Making cheese begins here, where the cows are milked.
Hello!
My name is Anthony Shawn Meerman. My Uncle Jesse makes cheese. Many people ask how cheese is made. In big cheese-making plants, it is a little different, but here on the farm, we make cheese quite close to how it was made for hundreds of years (except for a little more stainless steel). If Uncle Jesse gets the timing right, he will get the milk into the big vat while it is still warm from the cow. It comes through some pipes through the wall of the milkhouse. Uncle Jesse puts hot water into the jacket of the vat to heat the milk to the right temperature (about the same as inside a cow).

I'm helping Uncle Jesse with the pipes.
Then he adds a freeze-dried starter culture (bacteria) to begin to lower the pH, or raise the acidity. Also, an enzyme called rennet (which is grown in a laboratory by tiny things called microbes), is added to make it set up like jello. This takes about one hour.Next, Uncle Jesse cuts the "curd" with wire harps. This makes lots of little cubes, with lots of surface area, so the whey can come from the curds.

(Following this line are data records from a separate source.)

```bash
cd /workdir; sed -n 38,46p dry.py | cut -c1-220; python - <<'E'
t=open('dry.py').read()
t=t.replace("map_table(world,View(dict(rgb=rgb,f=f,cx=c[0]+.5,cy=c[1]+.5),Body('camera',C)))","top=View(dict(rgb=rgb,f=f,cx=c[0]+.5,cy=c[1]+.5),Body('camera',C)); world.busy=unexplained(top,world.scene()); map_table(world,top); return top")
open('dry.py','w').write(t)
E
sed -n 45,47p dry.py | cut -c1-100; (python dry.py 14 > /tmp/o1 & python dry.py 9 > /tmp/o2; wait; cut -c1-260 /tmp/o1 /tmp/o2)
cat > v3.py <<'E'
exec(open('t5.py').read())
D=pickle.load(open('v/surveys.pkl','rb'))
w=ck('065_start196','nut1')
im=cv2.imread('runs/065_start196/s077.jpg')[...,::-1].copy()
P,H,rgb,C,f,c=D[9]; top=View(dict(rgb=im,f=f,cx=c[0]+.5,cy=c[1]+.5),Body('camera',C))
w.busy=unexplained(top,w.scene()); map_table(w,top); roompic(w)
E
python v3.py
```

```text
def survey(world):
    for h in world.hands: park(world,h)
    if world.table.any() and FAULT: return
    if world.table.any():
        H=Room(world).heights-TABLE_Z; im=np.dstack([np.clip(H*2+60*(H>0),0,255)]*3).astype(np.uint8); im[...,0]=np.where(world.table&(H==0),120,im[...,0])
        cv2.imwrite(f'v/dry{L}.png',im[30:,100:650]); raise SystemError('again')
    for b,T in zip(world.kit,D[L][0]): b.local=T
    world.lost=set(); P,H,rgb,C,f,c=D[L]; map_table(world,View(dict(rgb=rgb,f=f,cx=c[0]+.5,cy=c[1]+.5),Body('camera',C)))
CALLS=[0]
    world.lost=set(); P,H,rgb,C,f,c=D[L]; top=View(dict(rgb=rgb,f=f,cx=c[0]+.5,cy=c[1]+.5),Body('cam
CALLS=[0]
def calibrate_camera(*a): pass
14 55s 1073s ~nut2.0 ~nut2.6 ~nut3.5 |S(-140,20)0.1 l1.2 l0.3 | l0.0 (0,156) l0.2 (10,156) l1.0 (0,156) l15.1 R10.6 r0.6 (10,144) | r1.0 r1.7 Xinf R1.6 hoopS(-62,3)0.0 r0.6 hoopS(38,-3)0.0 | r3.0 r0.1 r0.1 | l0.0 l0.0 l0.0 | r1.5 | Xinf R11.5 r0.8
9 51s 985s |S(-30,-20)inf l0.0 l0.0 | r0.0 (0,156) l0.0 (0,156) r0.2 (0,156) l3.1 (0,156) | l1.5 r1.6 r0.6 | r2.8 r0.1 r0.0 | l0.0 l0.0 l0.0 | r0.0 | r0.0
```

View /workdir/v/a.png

Uncle Jesse says, "Barring spiders, this is all it takes to make Miss Muffet happy."
Uncle Jesse's writing this down for me.
Heating the mixture drives out more whey, and replacing the whey with water keeps the pH from dropping too far.When the curd is firm, Uncle Jesse loads it into the moulds, about 15 of them, and presses them under some horizontal bars sticking out of the wall. This makes them stick together and drives out more whey yet. They perform remarkably well under pressure (ten times their own weight) but he has to bring it on gradually. We can't do anything that might upset those precious bacteria that are working so hard for us in there (they determine the specific taste of the cheese in the end).
Little Miss Muffet, here are your curds!
After 5 hours of this treatment, they are left overnight to make them beautiful and round.The next morning, Uncle Jesse plops the cheese rounds into a 20% salt solution (the Dead Sea in Israel is 7%, and it's dead) to cure the outside and dry it out, forming a rind (my favorite part) that protects the cheese. It also puts the nice salty taste into the cheese and slows down the bacteria, so it (the bacteria) doesn't quickly rot the cheese.


The wheels are floating!
The pH is also quite low in the brine tank, because of the whey that keeps coming out of the cheese into the brine (where salt goes, water follows, remember?). The brine also helps to seal the outside of the cheese. Brine is magical.After three days in the brine, it's all up to the ripening room. In an ideal ripening room, the mold or bacteria that is desired in the cheeses overtakes the room, driving out all yeasts, undesired molds, pathogens, etc. Uncle Jesse likes to say, "Cheese is powerful stuff (hence the commercial exhortation to behold it)", but it works slowly. Sixty days later there's a beautiful cheese for you and me to eat. We don't add any preservatives, coloring, artificial rind, or other silly additives. It's just plain, yummy cheese.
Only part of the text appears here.